In the end this sounds like a fairly reasonable bill.
post #63 of 66
Quote:
According to the language of the bill in question, there is an exception to criminal prosecution when it involves certain threats to the life of the mother.
And who decides? How many opinions are needed? How long is it going to take?

Just adds a level of bureaucracy that shouldn't be there.
post #64 of 66
Thread Starter 
Quote:
Originally Posted by Catboreal
And who decides? How many opinions are needed? How long is it going to take?
Presumably, the treating physician decides, with a review by the state medical board should the treating physician's decision be challenged.
post #65 of 66
Quote:
Originally Posted by Pop Zeus
That's not the point. There's a way of making sure that Ms. Aborts-A-Lot and her obgyn, Dr. Mengele aren't sitting there torturing babies without telling doctors what medical procedures they can and cannot perform.
Not to trivialize the discussion, but SIGGED.
post #66 of 66
I'm really confused by alot of this. I'm just going to grab Necessiter's post because he touches on multiple ideas expressed by numerous people.

Quote:
Originally Posted by Dr. Necessiter
But that's the thing, Donde. we're not talking about taking the life of an "unborn child" (and that's a dangerous phrase for a pro-choice perspective, at any rate).
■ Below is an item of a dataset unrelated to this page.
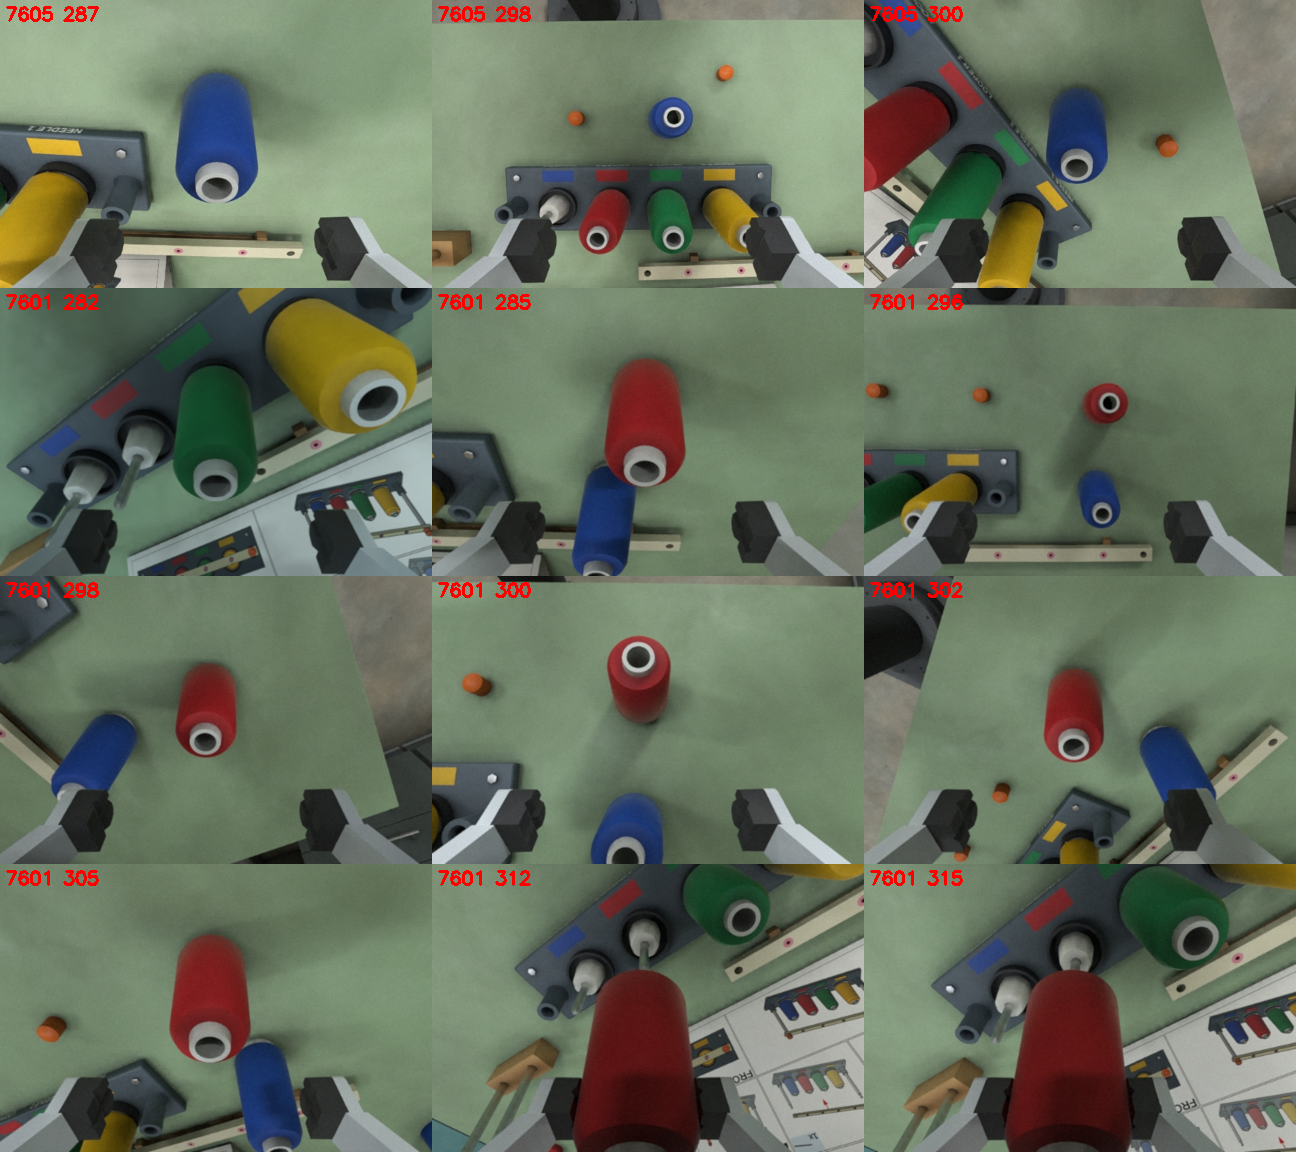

We're discussing the destruction of a partially born infant. We're getting into that gray area between pregnancy and delivery.
I've never understood the sentiment of having different feelings for the termination of a fetus/baby/infant/child/zygote/whatever depending on its location (in or out of womb). Whatever IT is, pulling it out of the mother doesn't change it at all. If it is ok to terminate/kill/destroy/slice/dice/whatever inside the womb, it should be just as ok outside, right?

Quote:
Originally Posted by Dr. Necessiter
Most of us would agree that killing a born child is murder. Many of us can agree that terminating the life of a fetus is NOT murder. Partial birth abortion pushed into the realm between those two distinctions.
Like I said above, I completely disagree. Something is a human life deserving of protection or it isn't. Shouldn't this be based on the organism itself? Perhaps some measure of brain functioning (which I believe is how we legally define whether an adult is a live, human being or not)?

Quote:
Originally Posted by Dr. Necessiter
The Supreme Court, in my understanding, just drew a clear distinction and defined that gray area as out of bounds. Conceptually, this clarity of definition could, if managed carefully, strengthen the argument for the preservation of biological choice in regards to children (or "tissue") in the womb. At the level of argument, this ban could work AGAINST the pro-life contingency.
I completely agree. This could serve to set in place the birthing process as the defining point between human life and disposable tissue, which would completely halt the pro-life movement in its tracks.

I think there is a happy median somewhere, but I don't think this is it.

I wish people would move the abortion debate more into the realm of science, logic, and ethics and out of the realm of emotion.